There was a bird sanctuary at the estuary end, facing onto the estuary. The estuary itself was a cornucopia of edible shellfish. The waves on the outer beach were gentle or rough as the mood and the tides took them, but on the estuary side the surface lapped gently on only slightly muddy banks. The hostel boasted a couple of kayaks (usually out of commission) with which the estuary’s corners could be explored. (But watch out for the rip at the mouth on the ebb!) An afternoon with a pair of binoculars would prove rewarding for the birdwatcher.

The surf-lashed outer beach was often almost deserted on weekdays (at weekends, particularly on Sundays, families moved in), maybe four people in the whole length. As a bonus, by tacit agreement of most of the locals, clothing on the beach was optional. The pursuit of the all-over tan was thus simplified.

Towards the north end, a small stream came down to the sea. Cross the stream and the remaining sand, and suddenly cliffs drew in close to the shoreline. Follow the cliffs around and you found a quiet retreat, built partly into a cave, where you might spend a night or two if you were short of money or just wanted to be away from civilisation for a while. (Definitely slum quarters, unfortunately, but you could always sleep outside if you didn’t trust the filthy sponge-rubber mattress.)

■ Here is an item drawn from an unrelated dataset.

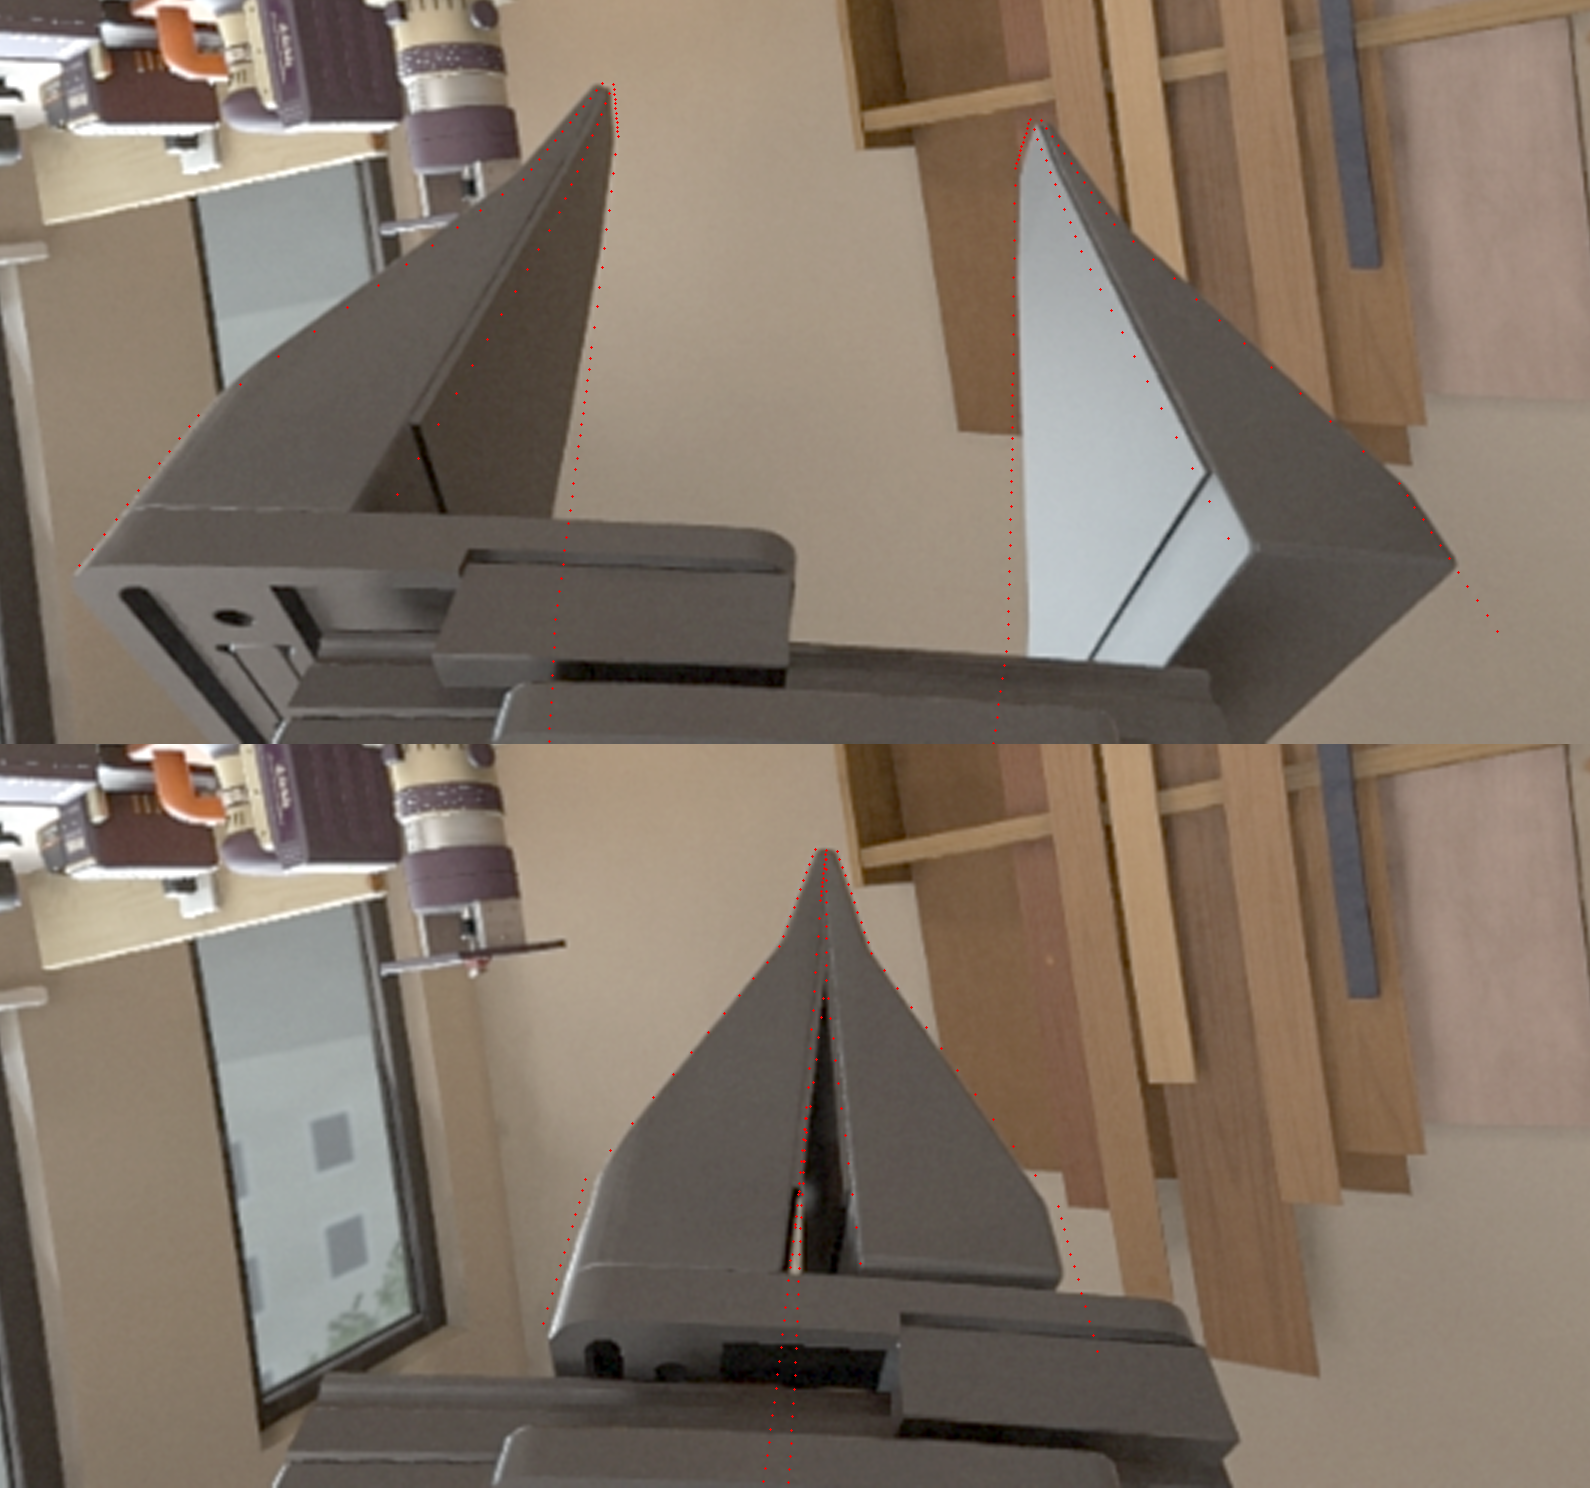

The sunsets were pretty, too, to me, who was raised to watch the sun descend into the sea. At Opoutere the sunset was behind anyone gazing out to sea, but the constantly changing play of the light as the night crept up the eastern horizon was endlessly fascinating. The subtle golds and greens and blues in the sky, reflected by the water and merging with the water’s own darker swirling and the fading pink sea-foam, framed by the gold sand and the heavy green trees, were very lovely.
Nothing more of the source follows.